Everyday life in Wawonii villages involves inflicting and withstanding different types of violence. People accept certain forms of violence in order to avoid others. Although this sometimes involves overt, visible forms of violence, it is not limited to that. Undergoing a momentary form of physical violence such as circumcision may be a method of avoiding greater and more consequential forms of violence: social stigma, being forbidden from entering a mosque or going on the hajj, having prayers unheard and unanswered, and having one’s place in the universal community of Muslims known as the ummah called into question.
Inclusion in the ummah
Approximately 30 per cent of the world’s population has been circumcised. Although it is contested, male circumcision is practiced by some members of all three Abrahamic religions – Christianity, Judaism and Islam. In Muslim communities in Indonesia and beyond, there is a general consensus that boys must be circumcised in order to perform ablutions and enter a mosque. Muslims against circumcision often cite the Qur’anic command ‘Let there be no alteration in Allah’s creation (30:30)’. Muslims in support of male circumcision argue that three out of the four fundamental sections of Islamic law – the Sunnah (the Prophet Muhammad’s sayings), Ijma’ (the consensus by religious scholars) and Qiya (the legal reasoning based on the Qur’an) – clearly state that male circumcision must be performed by Muslims.
By linking Wawonii people to the ummah and situating them within a common religious community, circumcision in Wawonii displays certain constructive aspects.
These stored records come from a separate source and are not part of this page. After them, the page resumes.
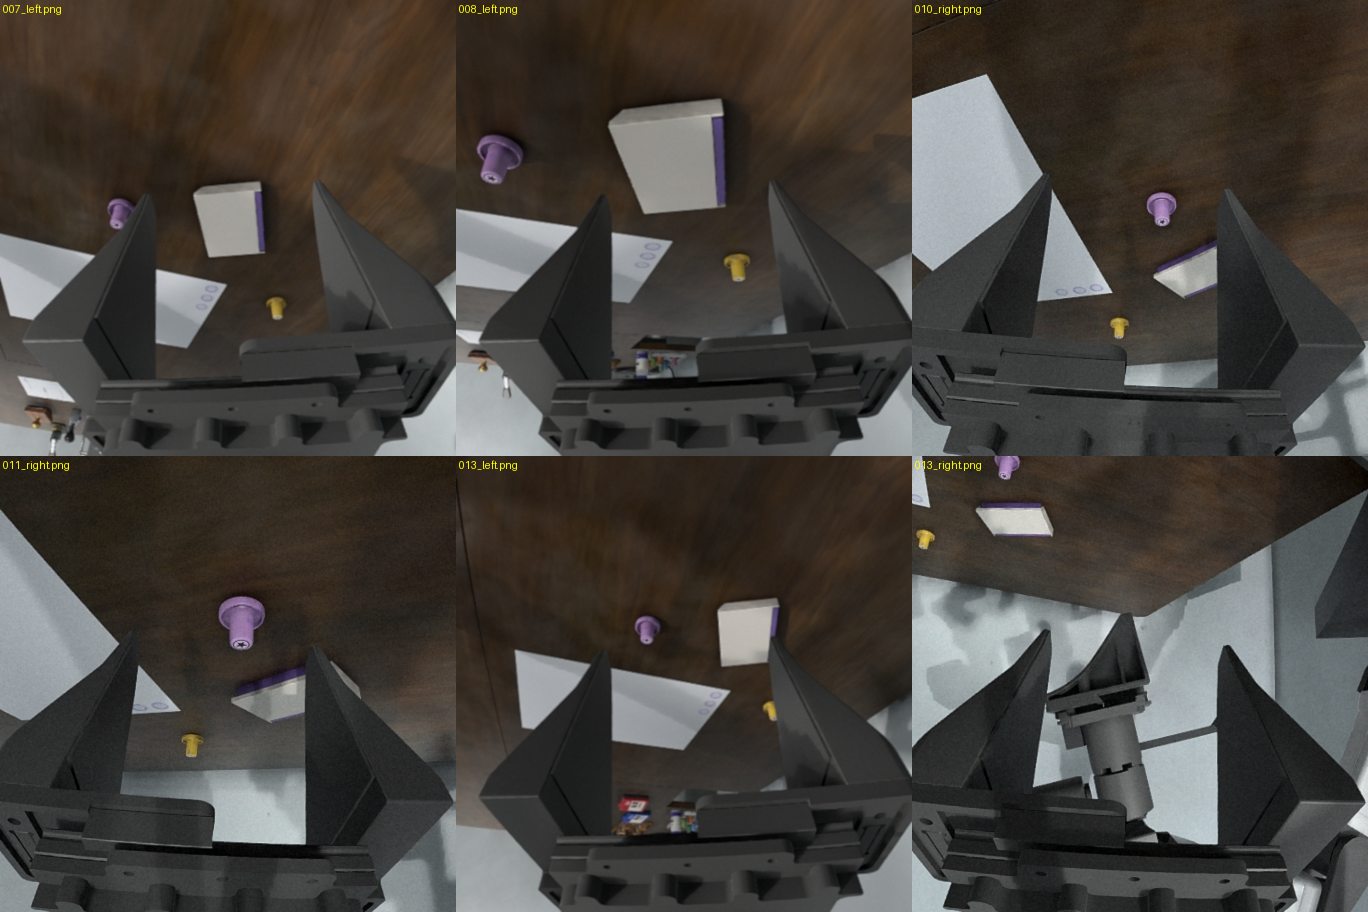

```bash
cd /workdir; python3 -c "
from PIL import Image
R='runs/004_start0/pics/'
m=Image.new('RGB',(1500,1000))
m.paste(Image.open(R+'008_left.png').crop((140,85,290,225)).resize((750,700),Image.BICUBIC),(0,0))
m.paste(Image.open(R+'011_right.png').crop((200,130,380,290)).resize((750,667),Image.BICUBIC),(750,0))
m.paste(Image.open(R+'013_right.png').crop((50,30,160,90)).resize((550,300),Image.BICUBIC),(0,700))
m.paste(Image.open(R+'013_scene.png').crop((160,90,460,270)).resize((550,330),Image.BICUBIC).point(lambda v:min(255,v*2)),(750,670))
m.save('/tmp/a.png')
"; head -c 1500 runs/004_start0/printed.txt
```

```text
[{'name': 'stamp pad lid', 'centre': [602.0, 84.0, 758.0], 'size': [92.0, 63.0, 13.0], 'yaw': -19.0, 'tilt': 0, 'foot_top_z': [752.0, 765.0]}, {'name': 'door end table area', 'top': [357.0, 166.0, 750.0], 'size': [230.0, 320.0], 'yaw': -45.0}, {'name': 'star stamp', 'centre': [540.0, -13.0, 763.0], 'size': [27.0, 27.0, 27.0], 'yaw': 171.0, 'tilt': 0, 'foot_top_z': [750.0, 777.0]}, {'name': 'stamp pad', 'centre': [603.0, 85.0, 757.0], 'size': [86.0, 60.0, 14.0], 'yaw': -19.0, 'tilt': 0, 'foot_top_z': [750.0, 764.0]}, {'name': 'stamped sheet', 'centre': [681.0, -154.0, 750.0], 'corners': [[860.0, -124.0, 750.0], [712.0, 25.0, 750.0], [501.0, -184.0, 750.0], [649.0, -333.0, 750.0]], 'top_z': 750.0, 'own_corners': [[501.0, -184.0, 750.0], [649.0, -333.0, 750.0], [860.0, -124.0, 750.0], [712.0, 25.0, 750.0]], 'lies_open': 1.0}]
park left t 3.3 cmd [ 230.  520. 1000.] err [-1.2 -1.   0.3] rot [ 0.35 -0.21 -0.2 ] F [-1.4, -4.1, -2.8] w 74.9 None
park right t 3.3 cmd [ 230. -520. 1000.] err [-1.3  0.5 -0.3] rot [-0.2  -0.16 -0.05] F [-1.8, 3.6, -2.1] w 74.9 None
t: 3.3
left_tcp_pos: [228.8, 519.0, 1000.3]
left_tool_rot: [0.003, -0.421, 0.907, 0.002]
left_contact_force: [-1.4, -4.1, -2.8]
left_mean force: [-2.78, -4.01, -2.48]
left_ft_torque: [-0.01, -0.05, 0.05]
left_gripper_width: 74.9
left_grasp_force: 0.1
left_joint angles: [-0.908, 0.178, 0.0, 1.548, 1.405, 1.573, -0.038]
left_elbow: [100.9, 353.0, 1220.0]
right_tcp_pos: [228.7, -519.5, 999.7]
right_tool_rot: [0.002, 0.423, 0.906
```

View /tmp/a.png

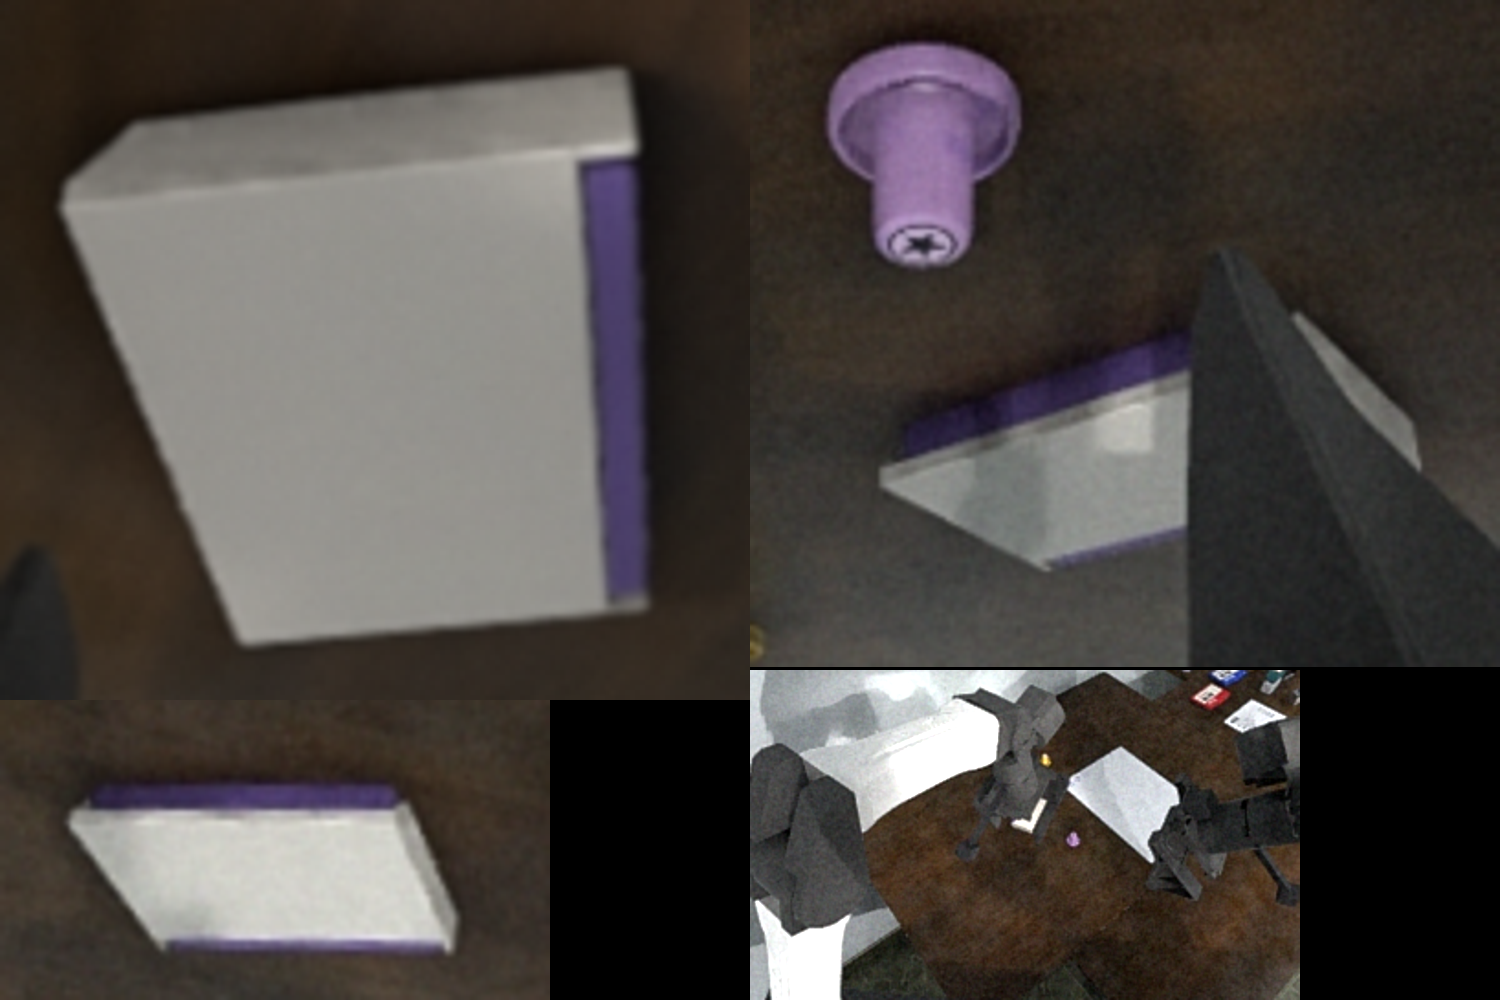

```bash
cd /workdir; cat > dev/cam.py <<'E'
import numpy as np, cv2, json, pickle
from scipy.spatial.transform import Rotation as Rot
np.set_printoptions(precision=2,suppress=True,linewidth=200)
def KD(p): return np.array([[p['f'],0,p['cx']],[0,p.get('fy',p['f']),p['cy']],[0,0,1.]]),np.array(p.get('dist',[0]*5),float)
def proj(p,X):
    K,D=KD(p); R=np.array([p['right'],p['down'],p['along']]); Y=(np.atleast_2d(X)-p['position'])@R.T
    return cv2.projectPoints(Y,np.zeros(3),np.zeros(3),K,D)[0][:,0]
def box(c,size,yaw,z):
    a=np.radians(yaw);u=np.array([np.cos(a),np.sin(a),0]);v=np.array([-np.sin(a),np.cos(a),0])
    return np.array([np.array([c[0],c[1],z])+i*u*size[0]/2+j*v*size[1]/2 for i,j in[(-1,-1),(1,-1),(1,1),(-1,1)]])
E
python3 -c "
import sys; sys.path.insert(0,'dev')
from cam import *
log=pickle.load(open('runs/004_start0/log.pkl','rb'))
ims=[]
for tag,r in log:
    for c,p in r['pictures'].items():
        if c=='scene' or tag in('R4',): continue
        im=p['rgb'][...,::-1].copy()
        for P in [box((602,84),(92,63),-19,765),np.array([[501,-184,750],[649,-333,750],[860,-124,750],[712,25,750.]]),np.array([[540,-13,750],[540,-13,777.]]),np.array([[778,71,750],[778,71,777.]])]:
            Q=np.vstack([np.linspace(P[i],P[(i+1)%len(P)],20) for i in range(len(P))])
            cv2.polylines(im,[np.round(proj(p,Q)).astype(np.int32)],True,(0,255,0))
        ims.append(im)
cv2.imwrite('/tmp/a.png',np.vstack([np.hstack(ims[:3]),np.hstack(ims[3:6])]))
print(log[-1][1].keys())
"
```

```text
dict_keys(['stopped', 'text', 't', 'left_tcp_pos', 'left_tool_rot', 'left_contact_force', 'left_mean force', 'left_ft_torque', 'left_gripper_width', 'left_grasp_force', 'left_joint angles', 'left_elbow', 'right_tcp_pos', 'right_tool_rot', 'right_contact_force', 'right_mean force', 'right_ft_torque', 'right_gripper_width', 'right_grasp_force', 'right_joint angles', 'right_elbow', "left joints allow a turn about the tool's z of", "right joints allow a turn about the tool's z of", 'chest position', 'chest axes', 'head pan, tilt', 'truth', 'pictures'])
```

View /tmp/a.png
It may be understood as violence as a means of inclusion. Seen this way, the violence associated with circumcision is not merely about repression or destruction – it is also productive. In linking people to the ummah, it helps produce and perpetuate relations between Muslims around the globe. As Wawonii people pointed out to me, a circumcised child enters the ummah, becoming a fully recognised member of the greater community of Muslims. Circumcision thereby creates linkages. Processes of separation and integration were being enacted as ‘Bismillah ar-Rahman ar-Rahim’ was said above the old table that stank of fish. As they were dispossessed of their foreskins, the boys, deemed clean enough to perform ablutions and enter mosques to pray, secured their positions within the ummah.
The Wawonii people I spoke with clearly saw the practice of circumcision as one condition of entry into the ummah. The social requirement to be circumcised was closely associated with local conceptions of cultural, moral and religious belonging. Circumcised boys were welcomed into local, national and global communities of Muslim men. Circumcision conferred on them the rights and responsibilities of being a member of these groups. Furthermore, such membership acted as a counterbalance against perceptions of being a peripheral, unimportant, ‘traditional’ group of people (compared with, say, the Javanese). As they conveyed in their conversations with me, Wawonii people therefore saw circumcision as being a positive act in the long-term, despite the possibility of short-term pain, humiliation or even infection. Done in the prescribed manner, circumcision shows the body to be a space where social, physical and religious transitions occur.
Entertainment, violence or inclusion? Willingly or not, as they submitted to the blade, these pre-pubescent boys were caught up in a hasty practice encompassing all three.